Rare Exports: A Christmas Tale
Year: | 2010 |
Production Co: | Cinet |
Director: | Jalmari Helander |
Writer: | Jalmari Helander |
Cast: | Onni Tommila, Jorma Tommila |
As always, it's a pleasure to see a film industry other than Hollywood do something so accessible, and the barmy, free-wheeling story makes the concept behind Rare Exports all the more fun.
It's Christmas Eve and the enigmatic overseer of an archaeological dig on a Finnish mountaintop has unearthed something unspeakable in the mountain below. It's a set-up that could have been just another monster-awakened-from-aeons-of-sleep horror movies, but this monster is a bit different.
Borrowing more from age-old northern Scandinavian myths about Santa Claus rather than the westernised shopping centre figure, the real Santa Claus is a monstrous entity that doesn't care about who's been naughty and nice. He and his army of helpers are monsters who live on raw flesh, which explains why all the children are going missing.
Down the hill, young Pietari (Onni Tommila) lives with his reindeer hunter father Dad, and the takings this year aren't good, threatening the livelihood of the local industry. When they find what looks like every reindeer in the region lying dead and butchered in a snowy field, it leads Pietari, his Dad and their friends and co-workers up the mountain to see if the strange activity they've seen up there is related.
The movie doesn't make a particular secret about the fact Santa's the monster they ultimately find and in a hilarious plot device, his minions are the wiry old men with long white beards (but pirecingly evil eyes) who usually represent commercial Santas around the world – except they dart here and there in the dark forest, closing in to attack like wolves or zombies.
Pietari's dad Rauno (Jorma Tommila) smells opportunity. If they can dig up the real Santa Claus – a gigantic horned beast about ten stories high, frozen in a block of ice – they'll be in the money for life.
But to do so is to invite the ire of the loyal, mute helpers, and the fight is on in the snowy wastes to grab a payday and stay alive in the process.
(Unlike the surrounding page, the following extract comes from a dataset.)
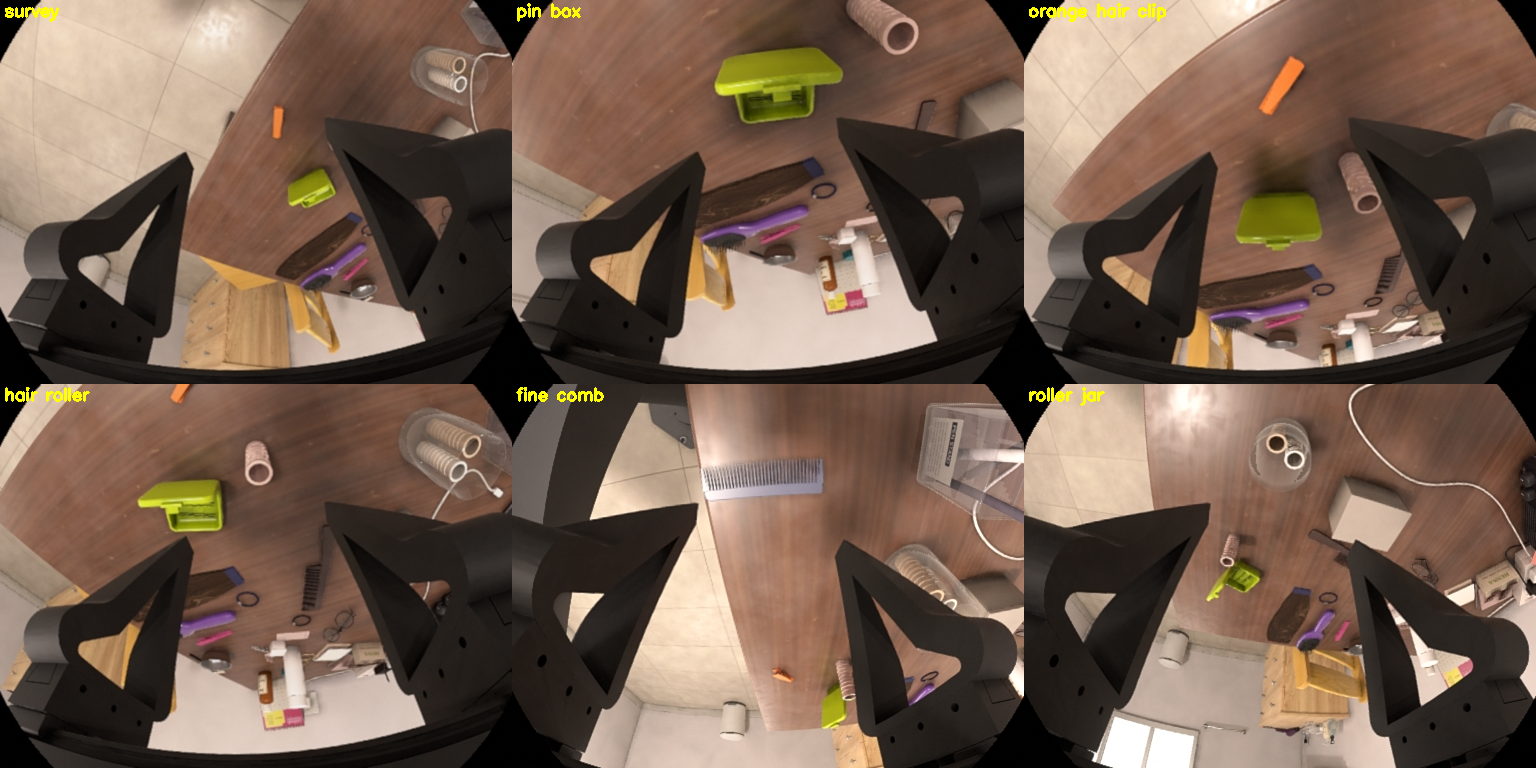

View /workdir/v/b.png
After the tension and clever mix of horror and laughs of the set-up, it devolves into a bit too much of a CGI action film during the climax.
Another problem that takes marks off is that despite a great setup and an imaginative story, Rare Exports badly mishandles the 'see the monster' issue. In films from Jaws and An American Werewolf in London to Godzilla , directors understand the secret sauce is in how much – and when – to show of the monster.
After teasing us with glimpses of the enormous beast, huge curved horns jutting from the ice, the fight is instead with the helpers, Santa Claus him/itself never making an actual appearance.
But despite those stumbles it's a good fun horror romp, working because it takes itself seriously, the script and characters never devolving to camp in order to wink at the audience about how silly the whole thing is.